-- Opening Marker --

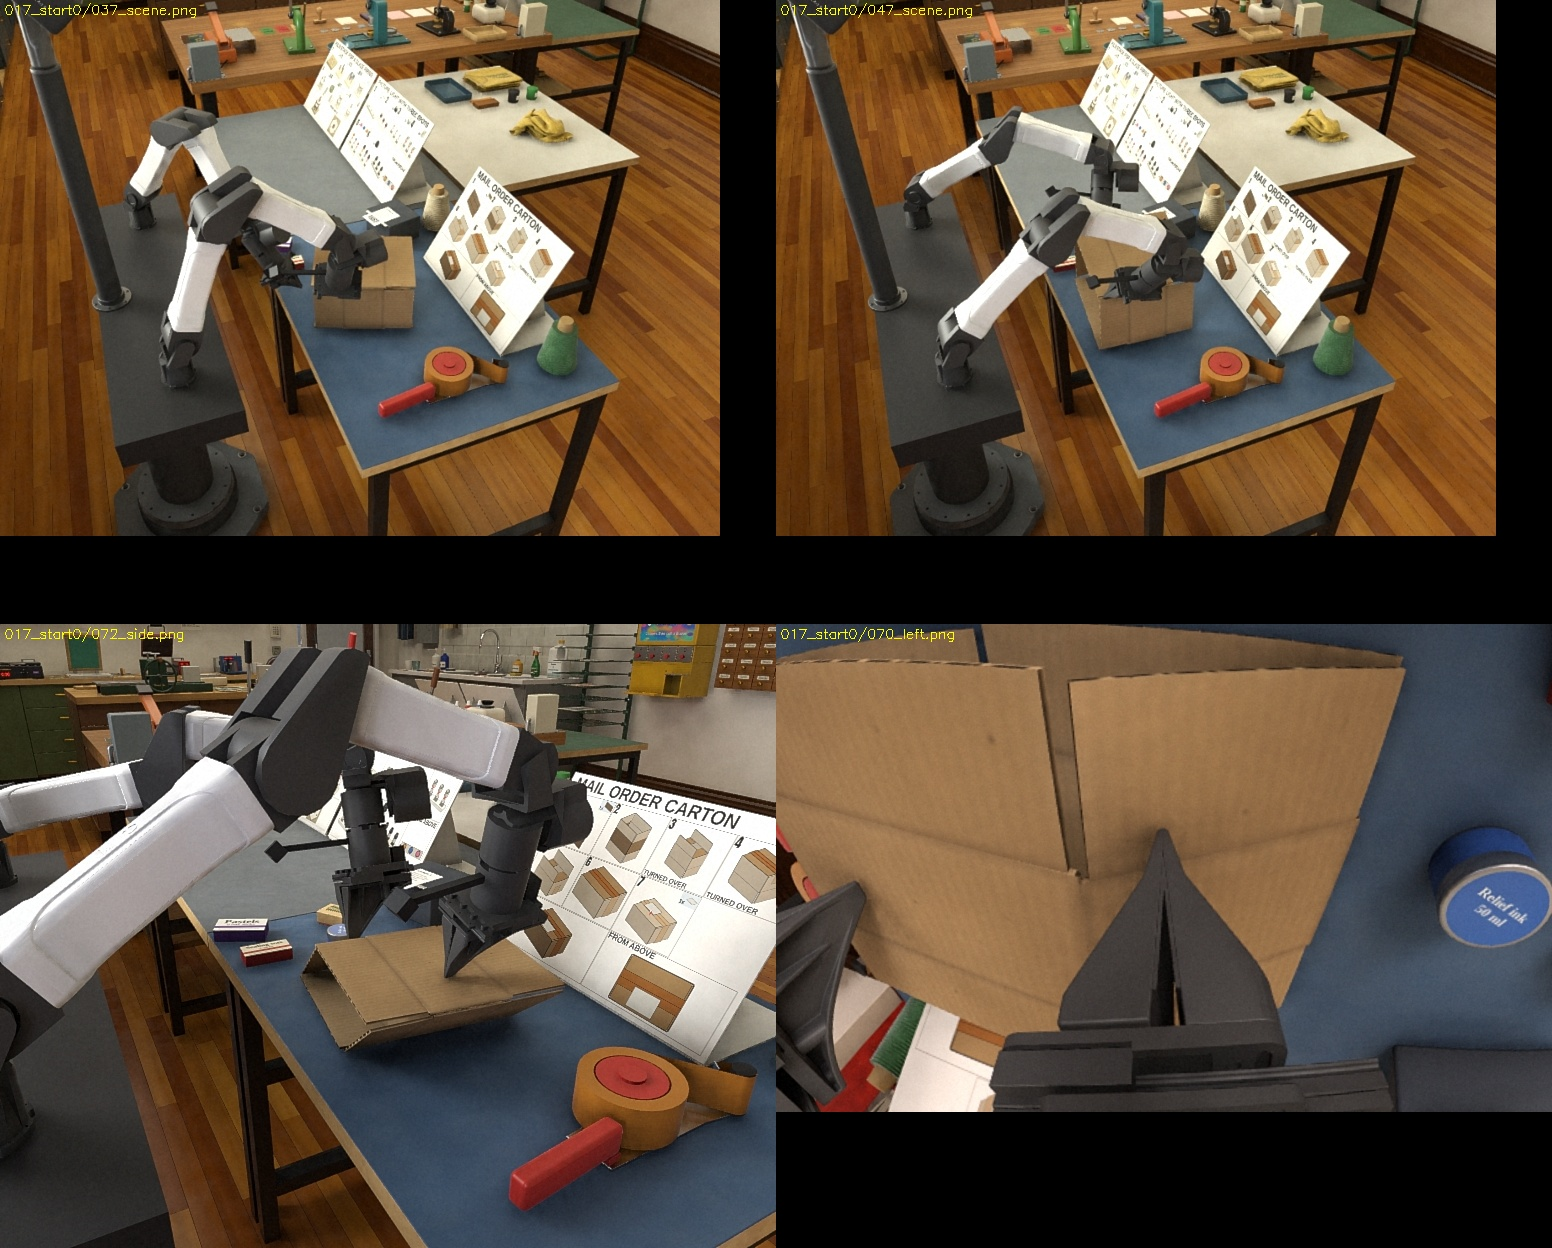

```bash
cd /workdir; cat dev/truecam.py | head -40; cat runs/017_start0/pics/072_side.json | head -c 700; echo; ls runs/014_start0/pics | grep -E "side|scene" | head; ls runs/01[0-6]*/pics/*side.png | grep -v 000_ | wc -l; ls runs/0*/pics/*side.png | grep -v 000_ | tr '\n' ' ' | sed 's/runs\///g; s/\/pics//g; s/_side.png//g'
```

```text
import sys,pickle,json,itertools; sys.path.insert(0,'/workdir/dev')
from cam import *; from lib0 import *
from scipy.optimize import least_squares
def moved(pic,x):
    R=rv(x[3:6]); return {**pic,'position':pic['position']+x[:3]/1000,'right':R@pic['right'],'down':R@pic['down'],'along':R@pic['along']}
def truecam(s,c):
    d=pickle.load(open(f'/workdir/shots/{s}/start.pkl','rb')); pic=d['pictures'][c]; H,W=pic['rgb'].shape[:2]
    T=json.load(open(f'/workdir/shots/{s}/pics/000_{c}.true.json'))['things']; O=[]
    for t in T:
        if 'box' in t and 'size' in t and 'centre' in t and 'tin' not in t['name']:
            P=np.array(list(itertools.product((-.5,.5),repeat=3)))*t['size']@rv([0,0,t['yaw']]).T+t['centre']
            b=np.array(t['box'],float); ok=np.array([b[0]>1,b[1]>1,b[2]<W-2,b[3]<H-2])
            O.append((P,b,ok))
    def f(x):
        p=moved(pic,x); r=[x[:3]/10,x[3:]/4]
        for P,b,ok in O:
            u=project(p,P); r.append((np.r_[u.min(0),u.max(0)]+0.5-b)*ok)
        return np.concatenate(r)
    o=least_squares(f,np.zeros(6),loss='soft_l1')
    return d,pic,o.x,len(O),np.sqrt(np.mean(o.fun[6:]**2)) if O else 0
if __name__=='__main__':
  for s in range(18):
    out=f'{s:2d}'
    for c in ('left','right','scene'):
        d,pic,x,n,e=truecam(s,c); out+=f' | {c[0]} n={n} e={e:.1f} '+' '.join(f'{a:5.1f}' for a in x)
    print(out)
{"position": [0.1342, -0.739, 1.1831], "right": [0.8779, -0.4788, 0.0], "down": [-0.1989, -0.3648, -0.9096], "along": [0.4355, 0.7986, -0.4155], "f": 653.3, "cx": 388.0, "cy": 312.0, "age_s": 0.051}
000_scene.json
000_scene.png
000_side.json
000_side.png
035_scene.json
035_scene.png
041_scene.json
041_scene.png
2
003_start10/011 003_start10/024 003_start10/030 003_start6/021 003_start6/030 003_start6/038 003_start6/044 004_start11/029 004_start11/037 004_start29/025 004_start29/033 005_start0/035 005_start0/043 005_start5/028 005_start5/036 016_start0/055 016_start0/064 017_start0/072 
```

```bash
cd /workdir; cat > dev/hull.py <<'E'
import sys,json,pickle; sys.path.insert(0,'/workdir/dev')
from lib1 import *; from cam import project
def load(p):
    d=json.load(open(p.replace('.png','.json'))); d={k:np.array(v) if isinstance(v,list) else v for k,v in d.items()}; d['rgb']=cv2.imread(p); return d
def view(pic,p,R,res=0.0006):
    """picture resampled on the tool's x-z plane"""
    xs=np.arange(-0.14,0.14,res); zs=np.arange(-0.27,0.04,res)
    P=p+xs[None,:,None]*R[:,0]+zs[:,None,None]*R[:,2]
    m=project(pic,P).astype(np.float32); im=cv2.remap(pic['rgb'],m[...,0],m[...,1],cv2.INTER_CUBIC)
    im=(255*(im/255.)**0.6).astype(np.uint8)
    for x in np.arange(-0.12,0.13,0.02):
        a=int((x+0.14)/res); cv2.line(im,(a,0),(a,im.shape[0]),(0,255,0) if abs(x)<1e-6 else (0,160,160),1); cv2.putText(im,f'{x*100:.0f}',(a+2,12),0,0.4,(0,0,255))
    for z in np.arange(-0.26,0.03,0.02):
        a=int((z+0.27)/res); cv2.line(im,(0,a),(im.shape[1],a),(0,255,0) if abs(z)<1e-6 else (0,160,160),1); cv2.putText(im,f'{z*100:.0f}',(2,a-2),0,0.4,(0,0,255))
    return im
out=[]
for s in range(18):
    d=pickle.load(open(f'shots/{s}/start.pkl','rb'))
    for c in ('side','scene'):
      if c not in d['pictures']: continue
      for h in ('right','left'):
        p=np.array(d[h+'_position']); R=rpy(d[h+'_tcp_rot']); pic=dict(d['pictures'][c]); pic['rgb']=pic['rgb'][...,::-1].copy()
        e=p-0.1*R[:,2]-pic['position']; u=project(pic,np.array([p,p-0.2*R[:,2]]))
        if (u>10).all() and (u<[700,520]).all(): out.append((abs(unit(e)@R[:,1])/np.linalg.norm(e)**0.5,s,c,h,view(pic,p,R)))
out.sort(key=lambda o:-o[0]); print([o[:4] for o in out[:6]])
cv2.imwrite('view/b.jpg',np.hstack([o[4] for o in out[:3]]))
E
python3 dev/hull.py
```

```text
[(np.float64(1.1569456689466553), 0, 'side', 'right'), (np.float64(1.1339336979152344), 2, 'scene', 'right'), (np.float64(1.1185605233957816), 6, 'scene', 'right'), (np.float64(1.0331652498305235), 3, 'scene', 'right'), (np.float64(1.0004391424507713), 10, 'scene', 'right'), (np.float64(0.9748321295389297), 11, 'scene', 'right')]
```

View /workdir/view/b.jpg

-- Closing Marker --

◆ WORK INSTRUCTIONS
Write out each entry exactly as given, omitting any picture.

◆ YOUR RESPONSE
```bash
cd /workdir; cat dev/truecam.py | head -40; cat runs/017_start0/pics/072_side.json | head -c 700; echo; ls runs/014_start0/pics | grep -E "side|scene" | head; ls runs/01[0-6]*/pics/*side.png | grep -v 000_ | wc -l; ls runs/0*/pics/*side.png | grep -v 000_ | tr '\n' ' ' | sed 's/runs\///g; s/\/pics//g; s/_side.png//g'
```

```text
import sys,pickle,json,itertools; sys.path.insert(0,'/workdir/dev')
from cam import *; from lib0 import *
from scipy.optimize import least_squares
def moved(pic,x):
    R=rv(x[3:6]); return {**pic,'position':pic['position']+x[:3]/1000,'right':R@pic['right'],'down':R@pic['down'],'along':R@pic['along']}
def truecam(s,c):
    d=pickle.load(open(f'/workdir/shots/{s}/start.pkl','rb')); pic=d['pictures'][c]; H,W=pic['rgb'].shape[:2]
    T=json.load(open(f'/workdir/shots/{s}/pics/000_{c}.true.json'))['things']; O=[]
    for t in T:
        if 'box' in t and 'size' in t and 'centre' in t and 'tin' not in t['name']:
            P=np.array(list(itertools.product((-.5,.5),repeat=3)))*t['size']@rv([0,0,t['yaw']]).T+t['centre']
            b=np.array(t['box'],float); ok=np.array([b[0]>1,b[1]>1,b[2]<W-2,b[3]<H-2])
            O.append((P,b,ok))
    def f(x):
        p=moved(pic,x); r=[x[:3]/10,x[3:]/4]
        for P,b,ok in O:
            u=project(p,P); r.append((np.r_[u.min(0),u.max(0)]+0.5-b)*ok)
        return np.concatenate(r)
    o=least_squares(f,np.zeros(6),loss='soft_l1')
    return d,pic,o.x,len(O),np.sqrt(np.mean(o.fun[6:]**2)) if O else 0
if __name__=='__main__':
  for s in range(18):
    out=f'{s:2d}'
    for c in ('left','right','scene'):
        d,pic,x,n,e=truecam(s,c); out+=f' | {c[0]} n={n} e={e:.1f} '+' '.join(f'{a:5.1f}' for a in x)
    print(out)
{"position": [0.1342, -0.739, 1.1831], "right": [0.8779, -0.4788, 0.0], "down": [-0.1989, -0.3648, -0.9096], "along": [0.4355, 0.7986, -0.4155], "f": 653.3, "cx": 388.0, "cy": 312.0, "age_s": 0.051}
000_scene.json
000_scene.png
000_side.json
000_side.png
035_scene.json
035_scene.png
041_scene.json
041_scene.png
2
003_start10/011 003_start10/024 003_start10/030 003_start6/021 003_start6/030 003_start6/038 003_start6/044 004_start11/029 004_start11/037 004_start29/025 004_start29/033 005_start0/035 005_start0/043 005_start5/028 005_start5/036 016_start0/055 016_start0/064 017_start0/072 
```

```bash
cd /workdir; cat > dev/hull.py <<'E'
import sys,json,pickle; sys.path.insert(0,'/workdir/dev')
from lib1 import *; from cam import project
def load(p):
    d=json.load(open(p.replace('.png','.json'))); d={k:np.array(v) if isinstance(v,list) else v for k,v in d.items()}; d['rgb']=cv2.imread(p); return d
def view(pic,p,R,res=0.0006):
    """picture resampled on the tool's x-z plane"""
    xs=np.arange(-0.14,0.14,res); zs=np.arange(-0.27,0.04,res)
    P=p+xs[None,:,None]*R[:,0]+zs[:,None,None]*R[:,2]
    m=project(pic,P).astype(np.float32); im=cv2.remap(pic['rgb'],m[...,0],m[...,1],cv2.INTER_CUBIC)
    im=(255*(im/255.)**0.6).astype(np.uint8)
    for x in np.arange(-0.12,0.13,0.02):
        a=int((x+0.14)/res); cv2.line(im,(a,0),(a,im.shape[0]),(0,255,0) if abs(x)<1e-6 else (0,160,160),1); cv2.putText(im,f'{x*100:.0f}',(a+2,12),0,0.4,(0,0,255))
    for z in np.arange(-0.26,0.03,0.02):
        a=int((z+0.27)/res); cv2.line(im,(0,a),(im.shape[1],a),(0,255,0) if abs(z)<1e-6 else (0,160,160),1); cv2.putText(im,f'{z*100:.0f}',(2,a-2),0,0.4,(0,0,255))
    return im
out=[]
for s in range(18):
    d=pickle.load(open(f'shots/{s}/start.pkl','rb'))
    for c in ('side','scene'):
      if c not in d['pictures']: continue
      for h in ('right','left'):
        p=np.array(d[h+'_position']); R=rpy(d[h+'_tcp_rot']); pic=dict(d['pictures'][c]); pic['rgb']=pic['rgb'][...,::-1].copy()
        e=p-0.1*R[:,2]-pic['position']; u=project(pic,np.array([p,p-0.2*R[:,2]]))
        if (u>10).all() and (u<[700,520]).all(): out.append((abs(unit(e)@R[:,1])/np.linalg.norm(e)**0.5,s,c,h,view(pic,p,R)))
out.sort(key=lambda o:-o[0]); print([o[:4] for o in out[:6]])
cv2.imwrite('view/b.jpg',np.hstack([o[4] for o in out[:3]]))
E
python3 dev/hull.py
```

```text
[(np.float64(1.1569456689466553), 0, 'side', 'right'), (np.float64(1.1339336979152344), 2, 'scene', 'right'), (np.float64(1.1185605233957816), 6, 'scene', 'right'), (np.float64(1.0331652498305235), 3, 'scene', 'right'), (np.float64(1.0004391424507713), 10, 'scene', 'right'), (np.float64(0.9748321295389297), 11, 'scene', 'right')]
```

View /workdir/view/b.jpg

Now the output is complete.